Secure Coding mailing list archives

Where Does Secure Coding Belong In the Curriculum?


From: Stephan.Neuhaus at disi.unitn.it (Stephan Neuhaus)
Date: Tue, 25 Aug 2009 18:04:54 +0200


On Aug 25, 2009, at 17:35, Benjamin Tomhave wrote:

You don't teach proofs - not really. The elementary and junior high
curriculum generally does not contain anything about proofs

I was talking about college students because that's when I was  
properly taught programming.  That may no longer be true.  But in  
maths, I *was* taught how to do proper proofs in high school (from 7th  
grade on, when we had Geometry). I may have been unusually lucky.

I again come back to James McGovern's suggestion, which is treating
coding as an art rather than a science. It increasingly makes sense
given the failures up to this point.

The problem then is that every Joe, Dick, and Harry out there who can  
get hello world to compile think they're artists. Seriously, unlike  
art, programming is usually not a vehicle for one's creative urges,  
but a tool to get a job done, as you yourself say. (I hesitate to use  
the word "science" as an antonym to "art" here, perhaps "craft" would  
be better.)

Unfortunately, security assumptions are rarely written down so I  
don't
see how they can be enforced at the language or compiler level.
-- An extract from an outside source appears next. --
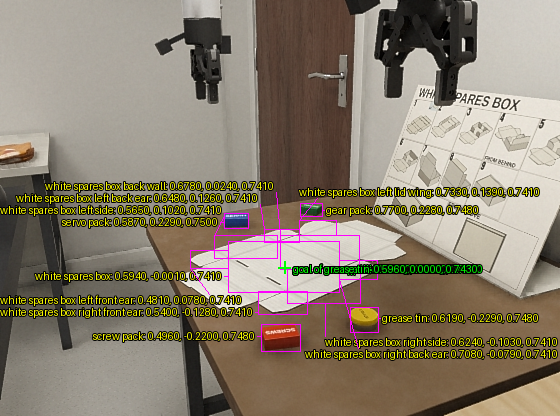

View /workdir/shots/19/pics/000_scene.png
Here you make a patently bad assumption yourself. It should be  
possible
for the compiler to automatically protect against overflows, as an
example.

Sure, for certain languages and certain classes of well-understood  
problems, compiler or language support can be engineered. But my point  
stands: security assumptions are rarely written down. This is because  
they are taken to be self-evident and not in need of explicit  
formulation. Also, they depend on the domain. If I express a hospital  
drug disbursal system in any of the common general-purpose programming  
languages, the assumption that one cannot be a doctor and a nurse at  
the same time is usually implicit. I challenge you to develop Java or C 
++ support that will capture any flaw in the implementation of this  
particular RBAC *without* having to make that assumption explicit.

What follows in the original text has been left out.